Записки фотомодели - стразы вместо слез | страница 4
В мире рейтингов и номеров имя – это бренд. Имя должно быть таким, чтобы одинаково хорошо смотрелось и на могильной плите, и на заднем кармане джинсов. Согласитесь, представить себе джинсы с эмблемой «Victoria Dolce» значительно легче, чем джинсы с эмблемой «Олеся Вислогузова» или «Настя Горбатко». Теперь моя подруга, возможно, в одном шаге от красивой надписи «Victoria Dolce» на ее могильной плите…
Она сама была бы рада повеселиться на моих похоронах. Тогда на моем надгробии тоже была бы красивая надпись… Собственно, я забыла представиться. Мое имя Лиза Каджар. Это имя тоже не настоящее, как и все в этом странном, преувеличенном, усыпанном стразами картонном мире, похожем на Диснейленд для взрослых. Естественно, я (как это ни вульгарно звучит) принцесса. Здесь это нормальное явление. И хотя в отличие от большинства обитательниц диснейленда во мне действительно течет кровь царского рода, сейчас это не имеет никакого значения. В Большой книге современной аристократии нашлось бы место и для меня. Но в этой книге я уже удостоилась титула известной и успешной фотомодели (и, конечно же, содержанки – в наше время такая приставка к «титулу» просто необходима, чтобы тебя считали успешной). И в нашем мире этот титул весит больше, чем старинный родовой герб.
Это я должна лежать на месте Виктории Дольче. Ведь именно мне предназначались пули в ее пистолете, похожем на игрушку… Но сегодня, кажется, повезло мне. Или не повезло… (Об этом я подумаю позже.)

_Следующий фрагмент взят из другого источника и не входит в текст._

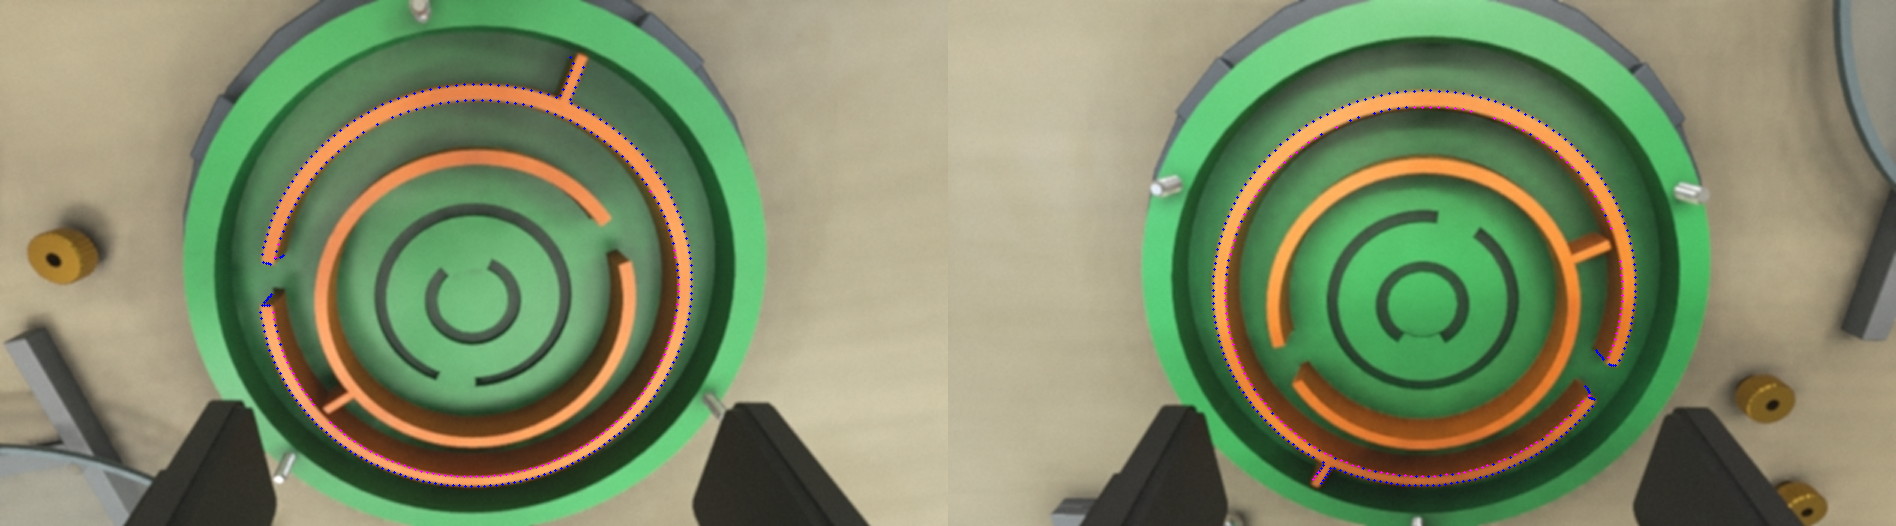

Когда я слышу или читаю, как какой-нибудь пропитой и заношенный, как старый свитер, дядя или мадам со следами увядшей красоты убиваются по поводу ранней смерти известного актера, певца или художника, я испытываю смешанное чувство жалости и восхищения. Причем восхищение у меня вызывает смерть, а не старые гундосы, которые апатично пережевывают слова про «безвременный уход» и «недоделанные дела». Когда умирает кто-то молодой и талантливый, ко мне на время возвращается вера в Бога и Высшую справедливость. Значит, Он все-таки все видит и Ему не чуждо сострадание! Кем были бы все эти гениальные певцы, актеры и художники, не прибери их Господь – в двадцать, тридцать, сорок лет? Такими же спившимися маразматиками, как те их друзья и коллеги, которые теперь скорбят об их смерти! Уродливыми стариками с прогнившими мозгами и разложившейся печенью! Какая космическая ирония есть в том, что живые трупы обливаются соплями и слезами, оплакивая тех, кто ушел из их жалкого выморочного мира. И какая зависть слышится в их словах! Ранняя смерть – это как Божественный «Оскар» или Пулицеровская премия Всевышнего.